İnce çizgilerimiz var. Hayat bazen bu ince çizgilerin üzerine kurulur bir köprü gibi. Sırat’a hazırlıktır, kim bilir?...Doğru ve yanlışlarımızın bedeli var. Acılarımız, sevinçlerimiz ve en önemlisi kayıp ve kazançlarımızda görecelilik var. Hayır bildiklerimizde şer, şer bildiklerimizde hayır…
Bedenimizden uzaklaşıp, tüm ruhumuzla kainata yöneltip düşüncelerimizi , zavallılığımızdan kurtulup bir an, sıyrılıp sıradanlıklardan meydan okumak gerek bazen yaşama. Masumiyet damarlarımızda, düşüncelerimiz yalan… İçten pazarlıklı bir muammanın hengamesinde kalın çizilmiş duvarlar..Çoğu, gölgelerden ibaret insanoğluna hazırlanmış tuzaklar…
Et ve kemikten ibaret değil yaşamın sırrı. Araya sıkıştırılmış maddenin parıltılı büyüsü… Can da kan da bahane… Hepsi gelip geçici…
İlahi kudretin sabrını çözmek mümkün değil elbette. Anlamaya çalışmaksa çok zor. Zıtlıklar üzerine kurulmuş bir evrende her şey birbirini tamamlar.

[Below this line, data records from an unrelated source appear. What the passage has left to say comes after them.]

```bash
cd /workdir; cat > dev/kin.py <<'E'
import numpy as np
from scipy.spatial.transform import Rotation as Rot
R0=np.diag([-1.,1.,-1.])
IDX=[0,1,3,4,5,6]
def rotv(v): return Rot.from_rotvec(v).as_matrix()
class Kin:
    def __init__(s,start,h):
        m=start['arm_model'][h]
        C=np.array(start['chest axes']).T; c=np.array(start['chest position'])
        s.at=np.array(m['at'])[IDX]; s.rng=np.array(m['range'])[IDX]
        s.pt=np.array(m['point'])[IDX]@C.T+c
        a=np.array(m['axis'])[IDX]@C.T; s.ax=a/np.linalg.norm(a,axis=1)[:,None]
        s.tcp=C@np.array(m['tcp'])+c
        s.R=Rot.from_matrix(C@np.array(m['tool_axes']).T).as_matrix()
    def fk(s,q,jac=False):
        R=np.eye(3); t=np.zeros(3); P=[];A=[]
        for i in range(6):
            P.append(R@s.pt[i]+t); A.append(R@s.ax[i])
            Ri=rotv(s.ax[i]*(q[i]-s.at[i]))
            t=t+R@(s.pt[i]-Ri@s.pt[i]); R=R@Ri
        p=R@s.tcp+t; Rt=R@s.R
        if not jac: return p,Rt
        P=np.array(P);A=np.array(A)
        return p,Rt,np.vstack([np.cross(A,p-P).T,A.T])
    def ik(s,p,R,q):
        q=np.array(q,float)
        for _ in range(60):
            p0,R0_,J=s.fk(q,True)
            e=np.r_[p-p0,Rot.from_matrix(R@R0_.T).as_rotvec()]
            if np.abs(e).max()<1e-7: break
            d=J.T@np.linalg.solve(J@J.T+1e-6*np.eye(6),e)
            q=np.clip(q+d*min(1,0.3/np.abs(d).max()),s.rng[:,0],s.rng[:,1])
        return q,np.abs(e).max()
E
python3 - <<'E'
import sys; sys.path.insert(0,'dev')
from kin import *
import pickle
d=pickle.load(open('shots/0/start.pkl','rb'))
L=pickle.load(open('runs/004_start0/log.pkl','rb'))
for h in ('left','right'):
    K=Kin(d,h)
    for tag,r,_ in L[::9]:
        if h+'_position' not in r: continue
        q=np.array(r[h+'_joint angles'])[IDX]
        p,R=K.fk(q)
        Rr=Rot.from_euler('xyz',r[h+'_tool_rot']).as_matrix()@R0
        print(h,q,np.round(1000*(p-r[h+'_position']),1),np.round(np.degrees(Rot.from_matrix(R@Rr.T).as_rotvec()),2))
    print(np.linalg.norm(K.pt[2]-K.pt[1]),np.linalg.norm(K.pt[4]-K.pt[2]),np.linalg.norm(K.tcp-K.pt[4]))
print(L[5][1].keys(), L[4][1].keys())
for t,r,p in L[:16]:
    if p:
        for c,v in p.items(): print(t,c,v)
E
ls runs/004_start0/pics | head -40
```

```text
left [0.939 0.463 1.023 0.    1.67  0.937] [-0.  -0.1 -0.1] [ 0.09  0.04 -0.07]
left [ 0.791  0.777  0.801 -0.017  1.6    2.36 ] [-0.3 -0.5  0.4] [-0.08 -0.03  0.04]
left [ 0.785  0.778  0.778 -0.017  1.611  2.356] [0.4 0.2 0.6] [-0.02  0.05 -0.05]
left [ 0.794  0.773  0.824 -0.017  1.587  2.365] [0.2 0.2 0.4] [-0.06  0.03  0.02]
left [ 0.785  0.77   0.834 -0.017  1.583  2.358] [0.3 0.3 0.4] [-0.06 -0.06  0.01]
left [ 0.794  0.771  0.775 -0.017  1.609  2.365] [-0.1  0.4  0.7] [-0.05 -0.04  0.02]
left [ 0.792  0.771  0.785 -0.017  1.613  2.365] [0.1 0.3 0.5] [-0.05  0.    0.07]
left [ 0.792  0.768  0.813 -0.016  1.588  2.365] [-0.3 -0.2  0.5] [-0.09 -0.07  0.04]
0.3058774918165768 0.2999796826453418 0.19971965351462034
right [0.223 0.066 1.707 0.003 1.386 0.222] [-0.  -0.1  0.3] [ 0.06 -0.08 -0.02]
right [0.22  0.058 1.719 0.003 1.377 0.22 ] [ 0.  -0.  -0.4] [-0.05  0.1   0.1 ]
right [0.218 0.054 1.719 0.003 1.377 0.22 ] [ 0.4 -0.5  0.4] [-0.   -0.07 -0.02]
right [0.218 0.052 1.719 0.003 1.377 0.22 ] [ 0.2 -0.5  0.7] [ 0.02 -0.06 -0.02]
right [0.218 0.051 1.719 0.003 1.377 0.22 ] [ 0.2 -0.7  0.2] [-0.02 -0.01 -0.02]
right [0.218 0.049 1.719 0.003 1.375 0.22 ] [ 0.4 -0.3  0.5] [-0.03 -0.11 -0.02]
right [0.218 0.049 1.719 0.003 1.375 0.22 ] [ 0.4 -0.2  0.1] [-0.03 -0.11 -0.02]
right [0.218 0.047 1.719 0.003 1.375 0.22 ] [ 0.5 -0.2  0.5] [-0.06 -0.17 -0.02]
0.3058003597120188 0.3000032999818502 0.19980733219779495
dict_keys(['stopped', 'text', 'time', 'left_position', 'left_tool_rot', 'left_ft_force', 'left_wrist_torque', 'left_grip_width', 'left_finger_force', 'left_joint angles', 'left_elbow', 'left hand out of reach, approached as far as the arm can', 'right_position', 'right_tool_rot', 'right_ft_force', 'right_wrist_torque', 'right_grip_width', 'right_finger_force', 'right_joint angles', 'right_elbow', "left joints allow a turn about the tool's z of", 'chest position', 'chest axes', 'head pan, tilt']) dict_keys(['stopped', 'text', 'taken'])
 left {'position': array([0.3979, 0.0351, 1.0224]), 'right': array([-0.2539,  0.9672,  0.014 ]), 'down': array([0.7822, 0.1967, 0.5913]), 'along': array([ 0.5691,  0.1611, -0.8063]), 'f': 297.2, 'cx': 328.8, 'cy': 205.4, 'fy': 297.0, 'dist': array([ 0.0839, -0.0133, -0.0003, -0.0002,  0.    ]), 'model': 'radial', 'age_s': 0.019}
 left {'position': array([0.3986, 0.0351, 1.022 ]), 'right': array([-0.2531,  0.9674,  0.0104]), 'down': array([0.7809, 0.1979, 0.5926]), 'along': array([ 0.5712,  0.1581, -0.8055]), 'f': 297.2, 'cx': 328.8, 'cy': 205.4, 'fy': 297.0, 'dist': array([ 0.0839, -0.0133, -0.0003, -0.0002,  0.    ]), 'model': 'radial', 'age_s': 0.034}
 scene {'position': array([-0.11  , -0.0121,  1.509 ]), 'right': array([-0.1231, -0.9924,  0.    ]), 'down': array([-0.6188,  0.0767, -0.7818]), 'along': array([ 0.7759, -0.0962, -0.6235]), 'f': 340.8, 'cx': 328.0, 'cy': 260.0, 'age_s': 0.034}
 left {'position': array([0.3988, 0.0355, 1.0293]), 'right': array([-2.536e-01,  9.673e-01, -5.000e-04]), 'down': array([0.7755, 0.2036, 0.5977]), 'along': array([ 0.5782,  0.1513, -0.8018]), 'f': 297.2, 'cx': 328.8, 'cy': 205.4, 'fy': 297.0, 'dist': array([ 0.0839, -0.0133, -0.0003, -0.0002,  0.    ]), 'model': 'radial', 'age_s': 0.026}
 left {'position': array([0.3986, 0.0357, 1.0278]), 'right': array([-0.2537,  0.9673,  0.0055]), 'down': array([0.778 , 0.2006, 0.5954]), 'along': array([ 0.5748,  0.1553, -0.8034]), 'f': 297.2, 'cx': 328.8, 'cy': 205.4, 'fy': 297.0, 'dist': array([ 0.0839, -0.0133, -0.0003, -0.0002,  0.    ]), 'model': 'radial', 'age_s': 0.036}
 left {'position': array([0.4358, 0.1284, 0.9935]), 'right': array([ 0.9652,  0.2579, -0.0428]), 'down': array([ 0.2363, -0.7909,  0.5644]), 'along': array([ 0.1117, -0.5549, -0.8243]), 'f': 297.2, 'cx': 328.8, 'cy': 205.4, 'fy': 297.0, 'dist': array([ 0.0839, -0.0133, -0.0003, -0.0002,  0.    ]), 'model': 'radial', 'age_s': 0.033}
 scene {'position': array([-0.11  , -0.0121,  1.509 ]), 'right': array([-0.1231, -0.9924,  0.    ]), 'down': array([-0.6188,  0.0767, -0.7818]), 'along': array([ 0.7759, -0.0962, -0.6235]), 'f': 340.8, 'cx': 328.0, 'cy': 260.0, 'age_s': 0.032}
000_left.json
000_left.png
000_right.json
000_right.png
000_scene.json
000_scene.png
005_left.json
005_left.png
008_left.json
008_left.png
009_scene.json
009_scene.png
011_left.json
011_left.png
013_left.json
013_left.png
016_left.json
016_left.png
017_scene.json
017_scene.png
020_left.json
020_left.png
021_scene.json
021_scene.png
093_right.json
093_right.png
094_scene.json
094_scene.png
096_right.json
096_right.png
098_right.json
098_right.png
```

Tüm zıtlıklara egemen güç, lütfettiği bu dengeden nasiplenmemiz için her türlü fırsatı hazırlar. İyi ve kötünün, yanlış ve doğrunun çatışması başlar… Sabır, doğrularımıza yoldaş… Çoğu, deneme/ yanılma yoluyla öğrendiğimiz ince çizgi.. Çoğu pişmanlıklarımızın neticesi… Öğretilerin içinde yuvarlanıp, gittikçe büyüyen bir kar topu gibi, bir gün bir yere çarpacağını bile bile, büyümeye devam eden bir aldatmaca…
Mutluluklar da hüzünler de hayatın bir parçası. Mücadelemiz , hedeflerimiz kişiliğimizin yansıması. İnce çizgileri oluşturan da bu. Sırat yanı başımızda … Sırata hazırlık yaşamın ayrıntılarında gizli… Doğru ve yanlışlarımızsa güçlenmemiz için bir sınav aslında.
Yapalım seçimimizi; ya bu hengamenin içinde yok olup gideceğiz, ya da var olmanın inanılmaz safiyetini; beden dağını eritip, kainata yayacağız. Düşünelim bir kez daha: Ne çok ince çizgimiz var….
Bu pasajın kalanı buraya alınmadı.